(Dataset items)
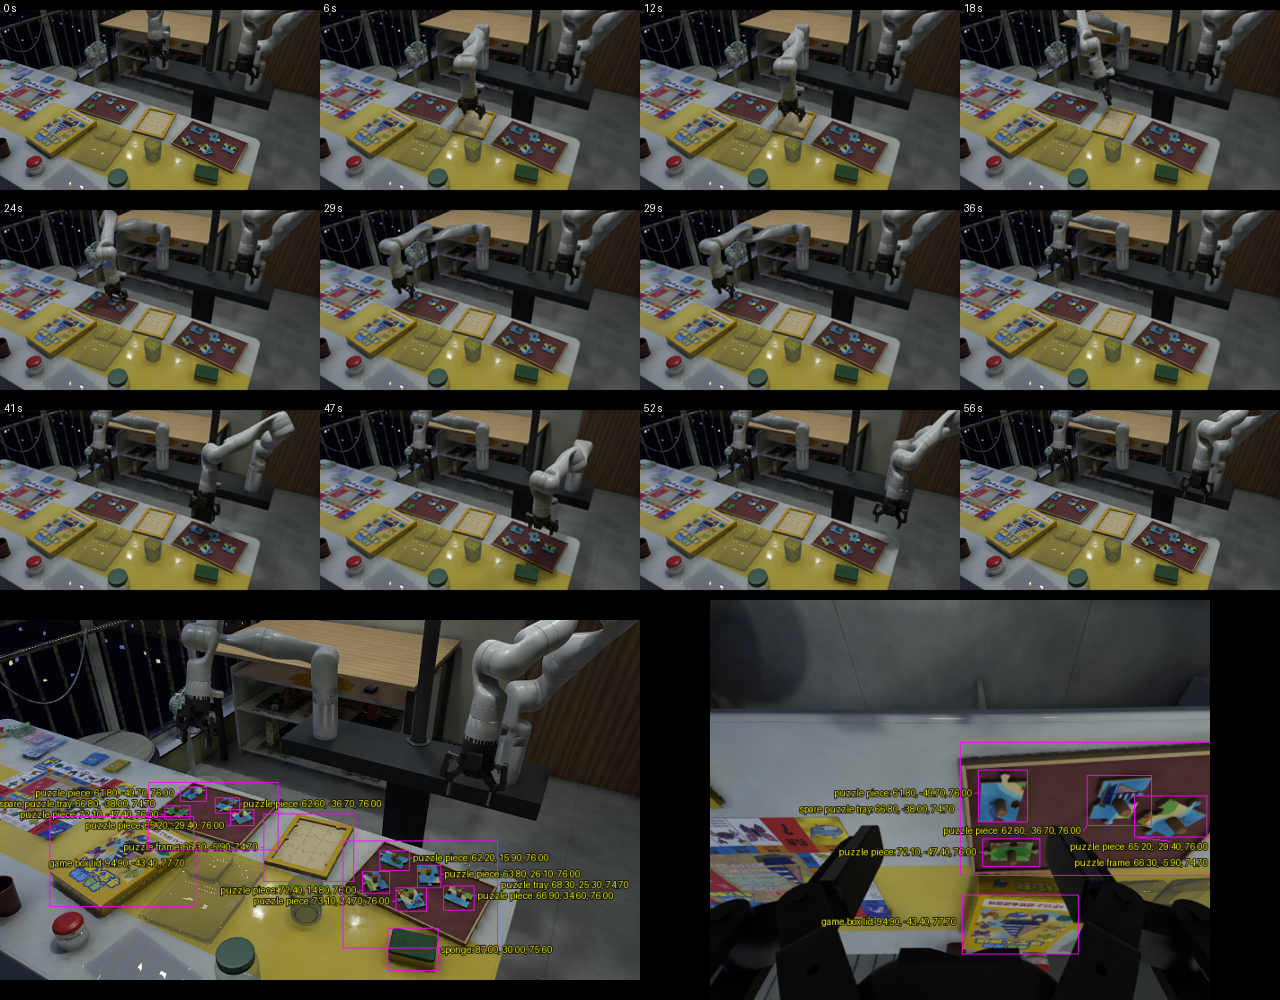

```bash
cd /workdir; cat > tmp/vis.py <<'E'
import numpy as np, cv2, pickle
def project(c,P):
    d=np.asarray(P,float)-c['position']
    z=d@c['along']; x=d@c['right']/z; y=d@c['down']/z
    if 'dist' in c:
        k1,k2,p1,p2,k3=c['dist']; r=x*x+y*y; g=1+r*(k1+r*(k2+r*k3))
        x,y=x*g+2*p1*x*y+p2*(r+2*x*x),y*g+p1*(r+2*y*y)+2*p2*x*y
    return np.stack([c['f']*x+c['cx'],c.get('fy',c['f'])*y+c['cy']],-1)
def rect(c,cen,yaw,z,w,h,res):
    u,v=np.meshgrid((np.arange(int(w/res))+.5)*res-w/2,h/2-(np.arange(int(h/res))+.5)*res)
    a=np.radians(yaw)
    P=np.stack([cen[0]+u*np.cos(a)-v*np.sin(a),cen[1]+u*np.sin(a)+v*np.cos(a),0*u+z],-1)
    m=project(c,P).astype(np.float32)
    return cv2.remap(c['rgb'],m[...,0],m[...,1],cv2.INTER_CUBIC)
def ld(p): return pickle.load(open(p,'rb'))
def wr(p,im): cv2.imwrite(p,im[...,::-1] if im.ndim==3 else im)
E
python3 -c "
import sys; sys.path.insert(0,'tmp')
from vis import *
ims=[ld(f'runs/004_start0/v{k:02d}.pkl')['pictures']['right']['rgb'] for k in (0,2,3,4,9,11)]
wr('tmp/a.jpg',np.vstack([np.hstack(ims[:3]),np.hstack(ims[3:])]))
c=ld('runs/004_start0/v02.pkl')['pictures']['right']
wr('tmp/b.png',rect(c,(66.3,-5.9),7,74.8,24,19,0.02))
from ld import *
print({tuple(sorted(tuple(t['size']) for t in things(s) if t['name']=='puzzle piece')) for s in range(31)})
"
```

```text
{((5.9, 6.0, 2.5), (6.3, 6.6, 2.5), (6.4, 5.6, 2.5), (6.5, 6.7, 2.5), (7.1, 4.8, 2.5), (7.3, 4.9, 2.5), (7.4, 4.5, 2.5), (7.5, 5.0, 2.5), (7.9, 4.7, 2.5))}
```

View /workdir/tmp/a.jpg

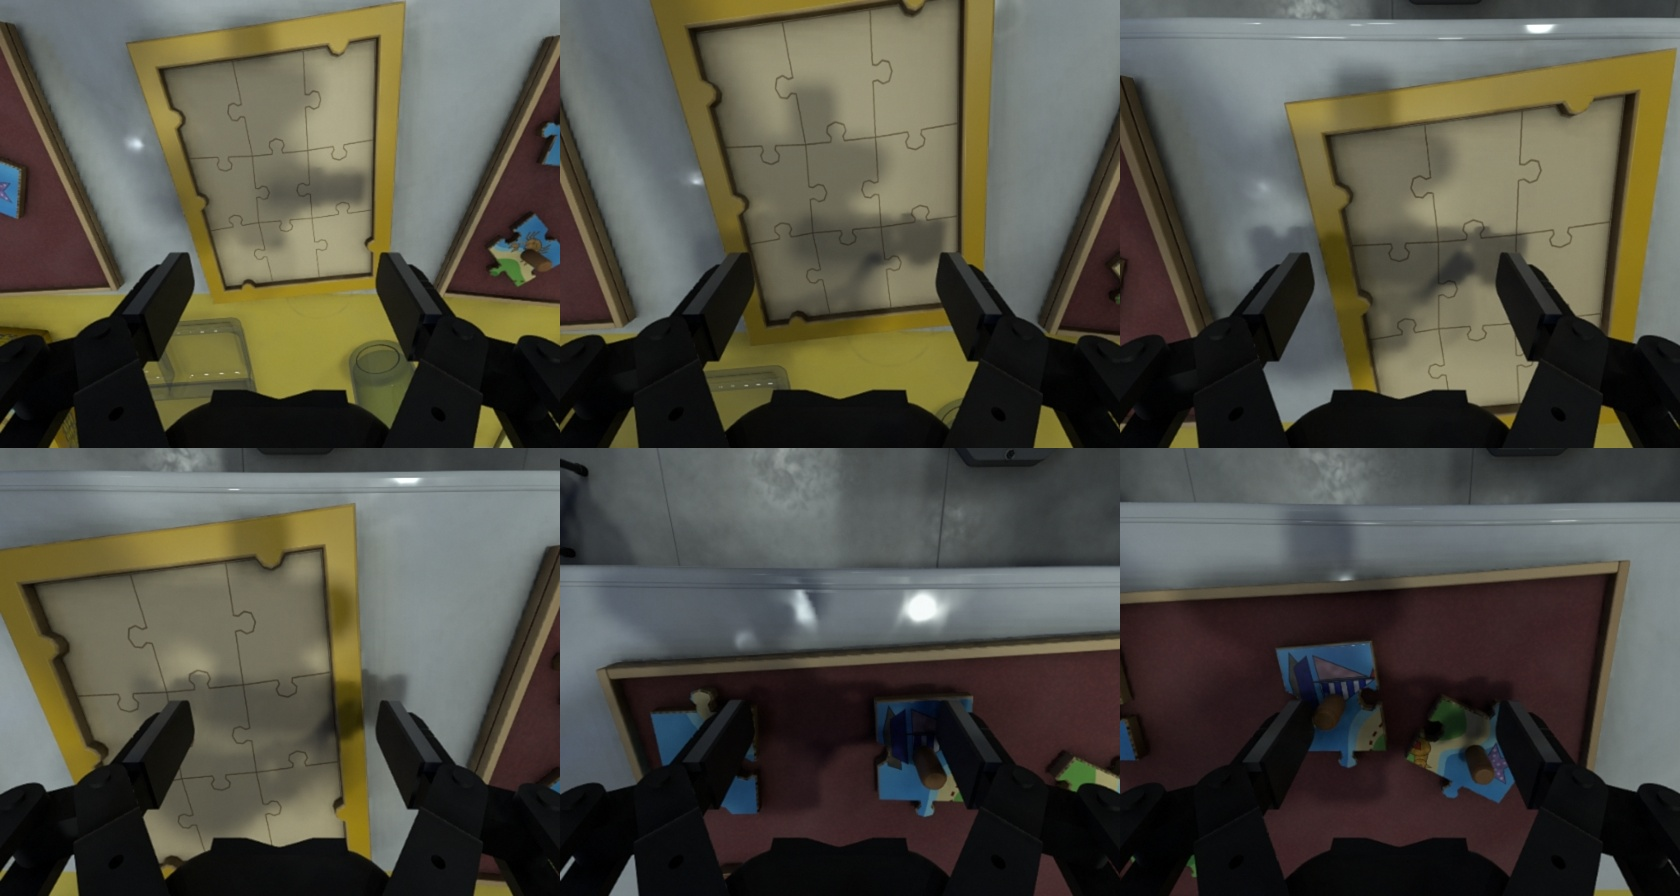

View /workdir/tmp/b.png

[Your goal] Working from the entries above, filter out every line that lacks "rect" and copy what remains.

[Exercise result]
def rect(c,cen,yaw,z,w,h,res):
wr('tmp/b.png',rect(c,(66.3,-5.9),7,74.8,24,19,0.02))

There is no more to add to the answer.